'Dev Tunnels' In Visual Studio 2022 For Azure Functions

On November 15th has been announced the public preview of 'Dev Tunnel'. You can find the announcement in this post, where Sayed Ibrahim explains how our ASP.NET project can be port tunneling (forwarding) to enable connections between machines that cannot directly connect to each other.

In the past, we have accomplished this kind of requirement with tools like ngrok. But with the introduction of this feature in Visual Studio, we can do it now natively in Visual Studio without the necessity to download and execute separately any external tool.

In the announcement, the focus is on ASP.NET, but if we continue reading to the end, we'll notice that the feature is also now available for Azure Functions. In this article, we'll learn about the minor differences but important to understand on trying to execute/debug our projects.

In Azure Function we could find that we can implement REST APIs with Http Trigger and sometimes we need to expose this endpoint for the internet and be able to debug our code.
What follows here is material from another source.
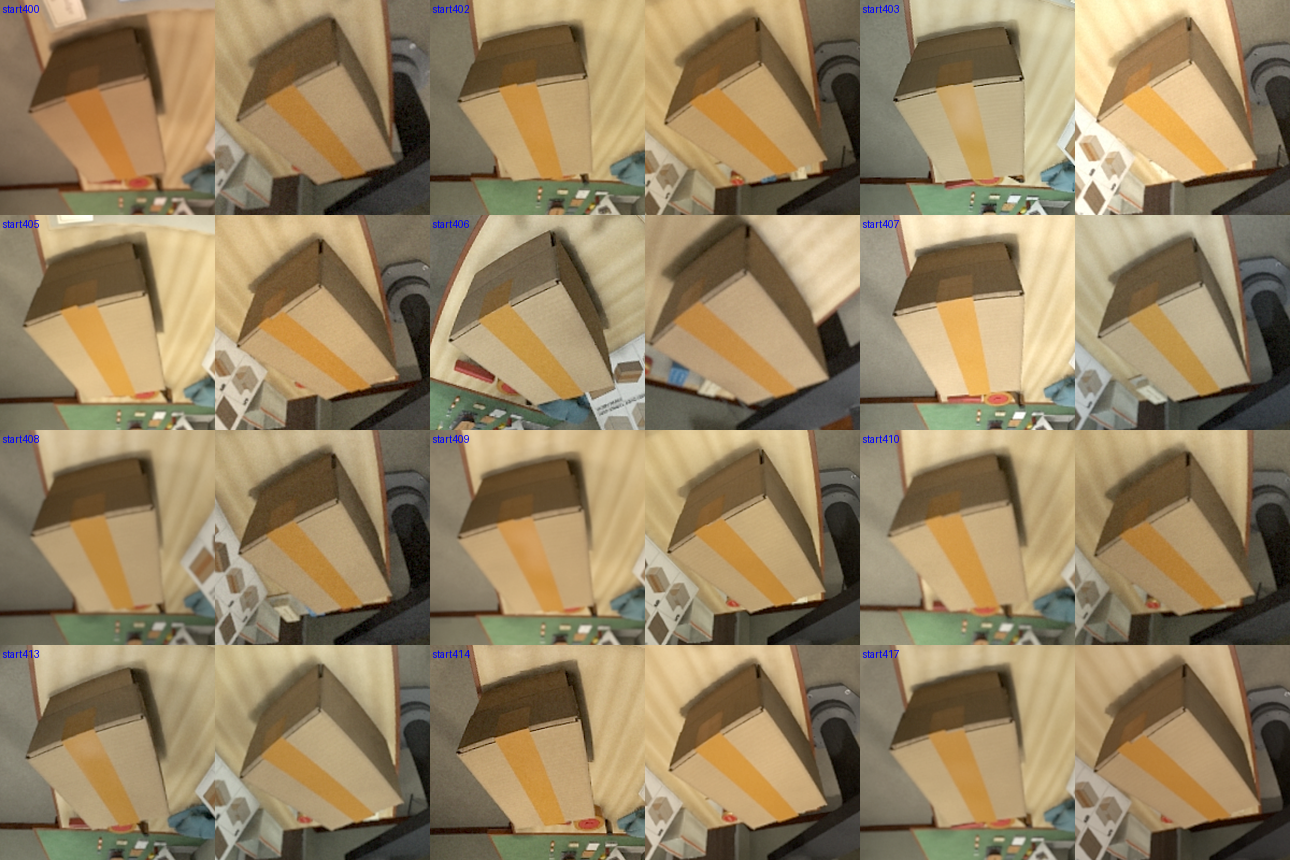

In this documentation from Twilio, in the 'Test your Azure Function webhook locally' section, we can find a use case where they are using ngrok to test the webhook for responses to their messaging platform. Here is where 'Dev Tunnel' can come to the scene.

'Dev Tunnel' configuration for Azure Functions

In the announcement article, he mentioned that the feature needs to be activated. Once we had it activated for Visual Studio, we learned that the feature is activated for our project editing the launchSettings.json. But for Azure Function the structure is a little different. And here you can find how it should be:

{
  "profiles": {
    "ProjectName": {
      "commandName": "Project",
      "commandLineArgs": "--port 7173",
      "launchBrowser": false,
      "devTunnelEnabled": true,
      "devTunnelAccess": "public"
    }
  }
}

And when we debug/execute the project will find that the exposed endpoint continues to show localhost for the URL.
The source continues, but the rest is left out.